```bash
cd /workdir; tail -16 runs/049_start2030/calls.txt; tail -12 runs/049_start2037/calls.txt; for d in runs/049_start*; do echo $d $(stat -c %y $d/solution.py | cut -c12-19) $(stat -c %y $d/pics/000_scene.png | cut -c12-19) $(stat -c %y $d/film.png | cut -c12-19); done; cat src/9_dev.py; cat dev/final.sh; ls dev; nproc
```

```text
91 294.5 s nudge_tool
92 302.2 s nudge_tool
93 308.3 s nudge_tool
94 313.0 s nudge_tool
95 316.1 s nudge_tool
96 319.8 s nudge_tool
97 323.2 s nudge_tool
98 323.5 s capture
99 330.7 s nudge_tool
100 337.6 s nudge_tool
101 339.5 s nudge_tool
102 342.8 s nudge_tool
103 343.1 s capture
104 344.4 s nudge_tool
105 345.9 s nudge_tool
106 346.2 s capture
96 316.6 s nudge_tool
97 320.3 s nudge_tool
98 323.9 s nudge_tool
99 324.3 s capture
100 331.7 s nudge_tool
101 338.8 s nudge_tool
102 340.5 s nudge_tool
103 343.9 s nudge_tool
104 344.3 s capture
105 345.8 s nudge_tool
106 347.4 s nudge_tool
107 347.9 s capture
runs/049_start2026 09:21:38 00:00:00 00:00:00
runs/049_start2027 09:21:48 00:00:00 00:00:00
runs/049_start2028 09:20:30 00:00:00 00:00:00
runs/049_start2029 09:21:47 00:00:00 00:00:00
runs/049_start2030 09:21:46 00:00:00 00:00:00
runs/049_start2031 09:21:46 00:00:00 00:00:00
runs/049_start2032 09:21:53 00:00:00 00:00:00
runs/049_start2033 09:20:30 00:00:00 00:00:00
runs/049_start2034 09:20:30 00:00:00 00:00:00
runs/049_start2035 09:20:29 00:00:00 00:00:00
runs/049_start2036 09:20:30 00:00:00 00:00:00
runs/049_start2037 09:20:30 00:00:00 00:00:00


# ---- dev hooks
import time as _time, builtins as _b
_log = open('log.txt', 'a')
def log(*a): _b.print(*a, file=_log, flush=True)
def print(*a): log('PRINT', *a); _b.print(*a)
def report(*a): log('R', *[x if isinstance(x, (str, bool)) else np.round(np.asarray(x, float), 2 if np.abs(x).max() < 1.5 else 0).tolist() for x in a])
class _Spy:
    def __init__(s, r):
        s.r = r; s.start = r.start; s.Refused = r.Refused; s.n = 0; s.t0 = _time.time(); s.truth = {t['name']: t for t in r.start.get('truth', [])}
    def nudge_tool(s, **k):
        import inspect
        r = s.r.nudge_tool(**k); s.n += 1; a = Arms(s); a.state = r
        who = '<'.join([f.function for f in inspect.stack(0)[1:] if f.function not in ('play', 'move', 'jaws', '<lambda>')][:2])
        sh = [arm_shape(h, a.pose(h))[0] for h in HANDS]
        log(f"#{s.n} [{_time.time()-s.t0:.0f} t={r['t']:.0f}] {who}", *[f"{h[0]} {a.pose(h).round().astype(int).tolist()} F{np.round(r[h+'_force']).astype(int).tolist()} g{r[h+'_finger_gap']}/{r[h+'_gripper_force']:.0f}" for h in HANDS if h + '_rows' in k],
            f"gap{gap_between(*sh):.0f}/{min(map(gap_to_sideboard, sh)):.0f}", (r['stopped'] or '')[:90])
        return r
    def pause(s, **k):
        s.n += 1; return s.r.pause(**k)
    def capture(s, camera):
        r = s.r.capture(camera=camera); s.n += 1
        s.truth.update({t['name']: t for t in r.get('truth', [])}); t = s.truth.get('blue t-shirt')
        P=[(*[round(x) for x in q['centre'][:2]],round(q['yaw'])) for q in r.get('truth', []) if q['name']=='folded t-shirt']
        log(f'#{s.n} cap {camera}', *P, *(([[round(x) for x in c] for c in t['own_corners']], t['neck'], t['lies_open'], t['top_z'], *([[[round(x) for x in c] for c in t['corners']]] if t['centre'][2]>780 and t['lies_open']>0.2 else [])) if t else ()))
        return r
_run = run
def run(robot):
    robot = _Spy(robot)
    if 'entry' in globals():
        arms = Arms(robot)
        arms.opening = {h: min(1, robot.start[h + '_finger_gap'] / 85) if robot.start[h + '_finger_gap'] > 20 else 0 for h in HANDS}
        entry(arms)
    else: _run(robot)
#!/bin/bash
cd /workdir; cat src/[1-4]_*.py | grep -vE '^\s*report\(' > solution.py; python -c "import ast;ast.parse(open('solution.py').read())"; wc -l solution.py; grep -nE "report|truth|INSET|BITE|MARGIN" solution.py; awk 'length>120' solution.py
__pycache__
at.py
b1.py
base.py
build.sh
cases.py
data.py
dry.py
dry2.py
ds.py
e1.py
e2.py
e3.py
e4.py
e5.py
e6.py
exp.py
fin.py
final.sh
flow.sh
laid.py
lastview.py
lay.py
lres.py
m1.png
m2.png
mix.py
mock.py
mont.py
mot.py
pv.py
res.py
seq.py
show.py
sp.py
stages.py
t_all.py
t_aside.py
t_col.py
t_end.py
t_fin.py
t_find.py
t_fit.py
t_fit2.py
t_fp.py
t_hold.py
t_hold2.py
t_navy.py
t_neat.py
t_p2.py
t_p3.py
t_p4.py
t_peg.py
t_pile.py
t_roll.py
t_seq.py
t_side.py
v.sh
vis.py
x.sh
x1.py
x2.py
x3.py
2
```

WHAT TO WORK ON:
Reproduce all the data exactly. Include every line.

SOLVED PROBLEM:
```bash
cd /workdir; tail -16 runs/049_start2030/calls.txt; tail -12 runs/049_start2037/calls.txt; for d in runs/049_start*; do echo $d $(stat -c %y $d/solution.py | cut -c12-19) $(stat -c %y $d/pics/000_scene.png | cut -c12-19) $(stat -c %y $d/film.png | cut -c12-19); done; cat src/9_dev.py; cat dev/final.sh; ls dev; nproc
```

```text
91 294.5 s nudge_tool
92 302.2 s nudge_tool
93 308.3 s nudge_tool
94 313.0 s nudge_tool
95 316.1 s nudge_tool
96 319.8 s nudge_tool
97 323.2 s nudge_tool
98 323.5 s capture
99 330.7 s nudge_tool
100 337.6 s nudge_tool
101 339.5 s nudge_tool
102 342.8 s nudge_tool
103 343.1 s capture
104 344.4 s nudge_tool
105 345.9 s nudge_tool
106 346.2 s capture
96 316.6 s nudge_tool
97 320.3 s nudge_tool
98 323.9 s nudge_tool
99 324.3 s capture
100 331.7 s nudge_tool
101 338.8 s nudge_tool
102 340.5 s nudge_tool
103 343.9 s nudge_tool
104 344.3 s capture
105 345.8 s nudge_tool
106 347.4 s nudge_tool
107 347.9 s capture
runs/049_start2026 09:21:38 00:00:00 00:00:00
runs/049_start2027 09:21:48 00:00:00 00:00:00
runs/049_start2028 09:20:30 00:00:00 00:00:00
runs/049_start2029 09:21:47 00:00:00 00:00:00
runs/049_start2030 09:21:46 00:00:00 00:00:00
runs/049_start2031 09:21:46 00:00:00 00:00:00
runs/049_start2032 09:21:53 00:00:00 00:00:00
runs/049_start2033 09:20:30 00:00:00 00:00:00
runs/049_start2034 09:20:30 00:00:00 00:00:00
runs/049_start2035 09:20:29 00:00:00 00:00:00
runs/049_start2036 09:20:30 00:00:00 00:00:00
runs/049_start2037 09:20:30 00:00:00 00:00:00


# ---- dev hooks
import time as _time, builtins as _b
_log = open('log.txt', 'a')
def log(*a): _b.print(*a, file=_log, flush=True)
def print(*a): log('PRINT', *a); _b.print(*a)
def report(*a): log('R', *[x if isinstance(x, (str, bool)) else np.round(np.asarray(x, float), 2 if np.abs(x).max() < 1.5 else 0).tolist() for x in a])
class _Spy:
    def __init__(s, r):
        s.r = r; s.start = r.start; s.Refused = r.Refused; s.n = 0; s.t0 = _time.time(); s.truth = {t['name']: t for t in r.start.get('truth', [])}
    def nudge_tool(s, **k):
        import inspect
        r = s.r.nudge_tool(**k); s.n += 1; a = Arms(s); a.state = r
        who = '<'.join([f.function for f in inspect.stack(0)[1:] if f.function not in ('play', 'move', 'jaws', '<lambda>')][:2])
        sh = [arm_shape(h, a.pose(h))[0] for h in HANDS]
        log(f"#{s.n} [{_time.time()-s.t0:.0f} t={r['t']:.0f}] {who}", *[f"{h[0]} {a.pose(h).round().astype(int).tolist()} F{np.round(r[h+'_force']).astype(int).tolist()} g{r[h+'_finger_gap']}/{r[h+'_gripper_force']:.0f}" for h in HANDS if h + '_rows' in k],
            f"gap{gap_between(*sh):.0f}/{min(map(gap_to_sideboard, sh)):.0f}", (r['stopped'] or '')[:90])
        return r
    def pause(s, **k):
        s.n += 1; return s.r.pause(**k)
    def capture(s, camera):
        r = s.r.capture(camera=camera); s.n += 1
        s.truth.update({t['name']: t for t in r.get('truth', [])}); t = s.truth.get('blue t-shirt')
        P=[(*[round(x) for x in q['centre'][:2]],round(q['yaw'])) for q in r.get('truth', []) if q['name']=='folded t-shirt']
        log(f'#{s.n} cap {camera}', *P, *(([[round(x) for x in c] for c in t['own_corners']], t['neck'], t['lies_open'], t['top_z'], *([[[round(x) for x in c] for c in t['corners']]] if t['centre'][2]>780 and t['lies_open']>0.2 else [])) if t else ()))
        return r
_run = run
def run(robot):
    robot = _Spy(robot)
    if 'entry' in globals():
        arms = Arms(robot)
        arms.opening = {h: min(1, robot.start[h + '_finger_gap'] / 85) if robot.start[h + '_finger_gap'] > 20 else 0 for h in HANDS}
        entry(arms)
    else: _run(robot)
#!/bin/bash
cd /workdir; cat src/[1-4]_*.py | grep -vE '^\s*report\(' > solution.py; python -c "import ast;ast.parse(open('solution.py').read())"; wc -l solution.py; grep -nE "report|truth|INSET|BITE|MARGIN" solution.py; awk 'length>120' solution.py
__pycache__
at.py
b1.py
base.py
build.sh
cases.py
data.py
dry.py
dry2.py
ds.py
e1.py
e2.py
e3.py
e4.py
e5.py
e6.py
exp.py
fin.py
final.sh
flow.sh
laid.py
lastview.py
lay.py
lres.py
m1.png
m2.png
mix.py
mock.py
mont.py
mot.py
pv.py
res.py
seq.py
show.py
sp.py
stages.py
t_all.py
t_aside.py
t_col.py
t_end.py
t_fin.py
t_find.py
t_fit.py
t_fit2.py
t_fp.py
t_hold.py
t_hold2.py
t_navy.py
t_neat.py
t_p2.py
t_p3.py
t_p4.py
t_peg.py
t_pile.py
t_roll.py
t_seq.py
t_side.py
v.sh
vis.py
x.sh
x1.py
x2.py
x3.py
2
```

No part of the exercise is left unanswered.